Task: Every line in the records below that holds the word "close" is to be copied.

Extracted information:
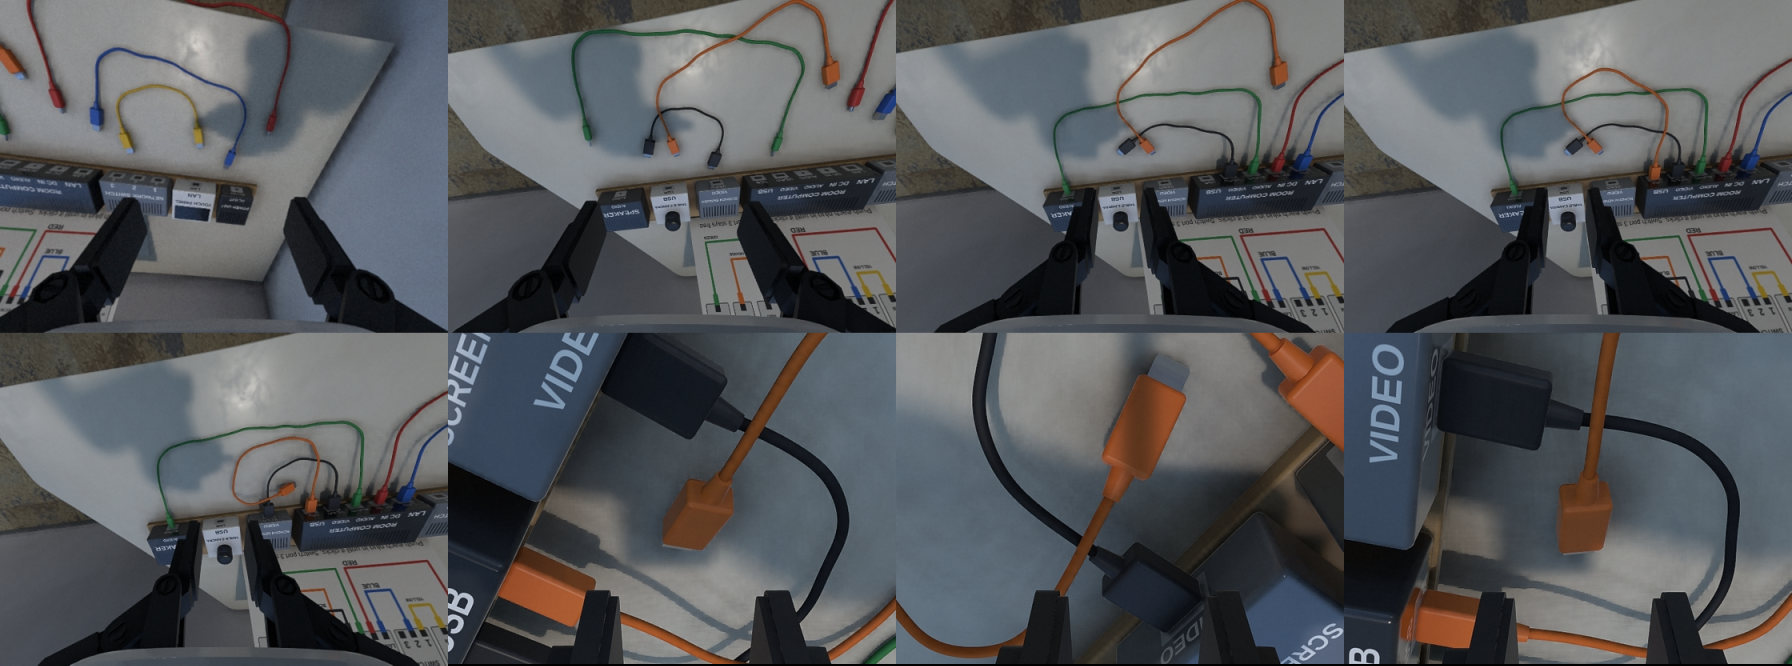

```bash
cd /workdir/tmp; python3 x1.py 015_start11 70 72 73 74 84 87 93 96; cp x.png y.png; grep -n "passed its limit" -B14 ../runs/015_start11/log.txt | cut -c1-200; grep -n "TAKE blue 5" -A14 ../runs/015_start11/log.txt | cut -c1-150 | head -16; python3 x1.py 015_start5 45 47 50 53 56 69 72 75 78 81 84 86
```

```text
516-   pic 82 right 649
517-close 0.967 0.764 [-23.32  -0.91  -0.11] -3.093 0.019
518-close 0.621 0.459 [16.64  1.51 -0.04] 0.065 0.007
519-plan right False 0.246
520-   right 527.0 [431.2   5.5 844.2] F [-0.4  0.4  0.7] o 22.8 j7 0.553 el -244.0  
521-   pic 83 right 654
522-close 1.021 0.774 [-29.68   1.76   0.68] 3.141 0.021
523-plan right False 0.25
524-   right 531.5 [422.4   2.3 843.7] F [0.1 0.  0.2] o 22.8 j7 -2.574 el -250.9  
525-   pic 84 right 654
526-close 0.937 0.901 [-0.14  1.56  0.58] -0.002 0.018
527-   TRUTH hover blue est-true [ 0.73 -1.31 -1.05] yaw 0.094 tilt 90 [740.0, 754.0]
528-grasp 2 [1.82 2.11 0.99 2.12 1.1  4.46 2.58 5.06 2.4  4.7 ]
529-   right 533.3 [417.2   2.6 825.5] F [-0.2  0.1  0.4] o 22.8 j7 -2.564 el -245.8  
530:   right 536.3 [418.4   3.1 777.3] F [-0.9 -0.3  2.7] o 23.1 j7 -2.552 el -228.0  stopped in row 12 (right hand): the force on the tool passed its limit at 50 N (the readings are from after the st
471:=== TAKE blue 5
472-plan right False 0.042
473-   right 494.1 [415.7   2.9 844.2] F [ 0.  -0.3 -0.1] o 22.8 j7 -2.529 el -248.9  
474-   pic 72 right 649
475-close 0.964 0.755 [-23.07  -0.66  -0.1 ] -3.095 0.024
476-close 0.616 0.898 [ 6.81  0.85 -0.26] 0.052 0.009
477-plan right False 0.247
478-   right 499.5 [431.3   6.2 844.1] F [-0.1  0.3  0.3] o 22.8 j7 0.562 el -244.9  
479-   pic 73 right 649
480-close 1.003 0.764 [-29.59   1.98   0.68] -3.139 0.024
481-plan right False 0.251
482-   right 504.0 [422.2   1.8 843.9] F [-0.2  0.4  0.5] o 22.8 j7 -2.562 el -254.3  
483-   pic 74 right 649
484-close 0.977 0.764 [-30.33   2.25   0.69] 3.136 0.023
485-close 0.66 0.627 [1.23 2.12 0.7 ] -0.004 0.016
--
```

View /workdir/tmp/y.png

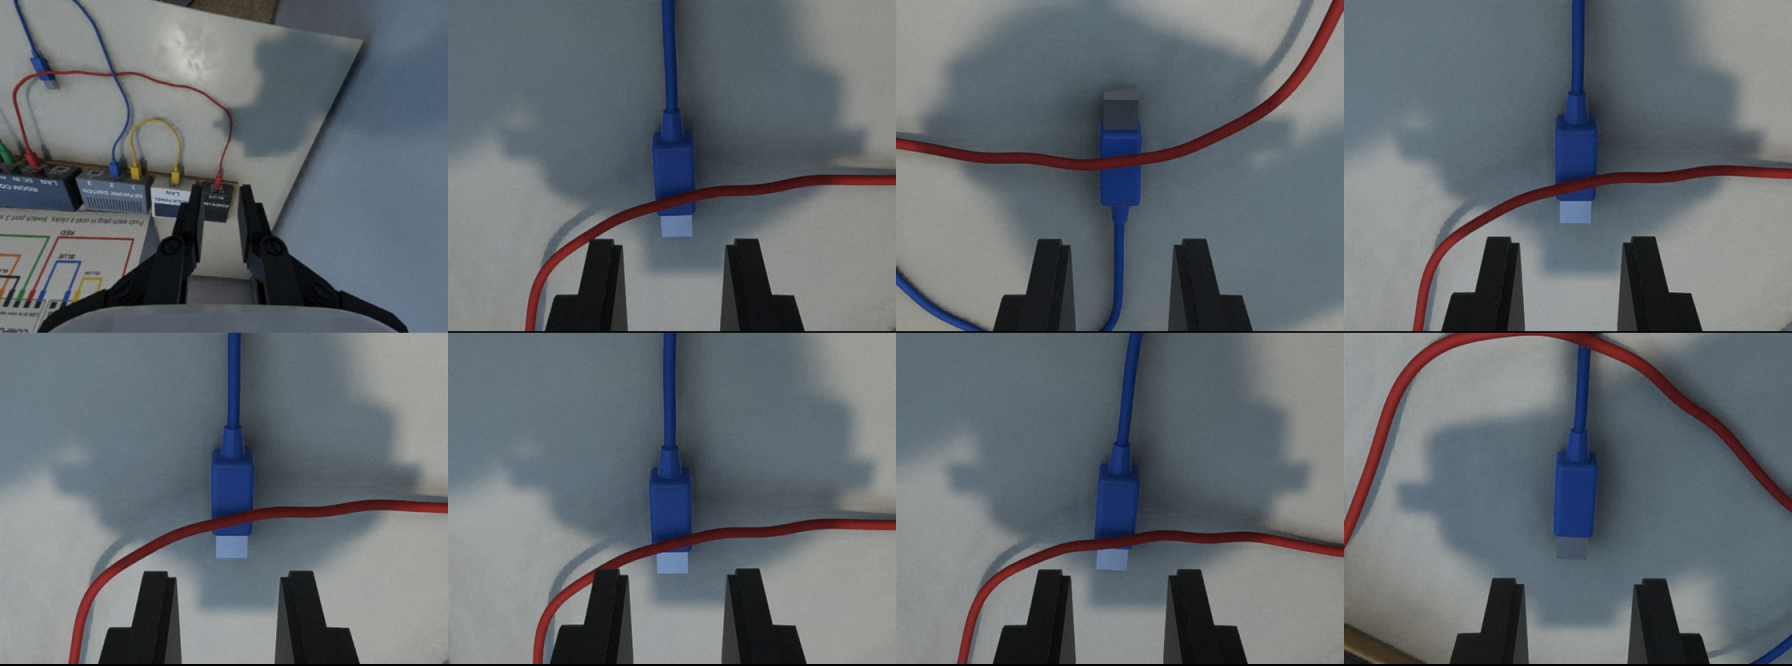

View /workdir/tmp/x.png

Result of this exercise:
517-close 0.967 0.764 [-23.32  -0.91  -0.11] -3.093 0.019
518-close 0.621 0.459 [16.64  1.51 -0.04] 0.065 0.007
522-close 1.021 0.774 [-29.68   1.76   0.68] 3.141 0.021
526-close 0.937 0.901 [-0.14  1.56  0.58] -0.002 0.018
475-close 0.964 0.755 [-23.07  -0.66  -0.1 ] -3.095 0.024
476-close 0.616 0.898 [ 6.81  0.85 -0.26] 0.052 0.009
480-close 1.003 0.764 [-29.59   1.98   0.68] -3.139 0.024
484-close 0.977 0.764 [-30.33   2.25   0.69] 3.136 0.023
485-close 0.66 0.627 [1.23 2.12 0.7 ] -0.004 0.016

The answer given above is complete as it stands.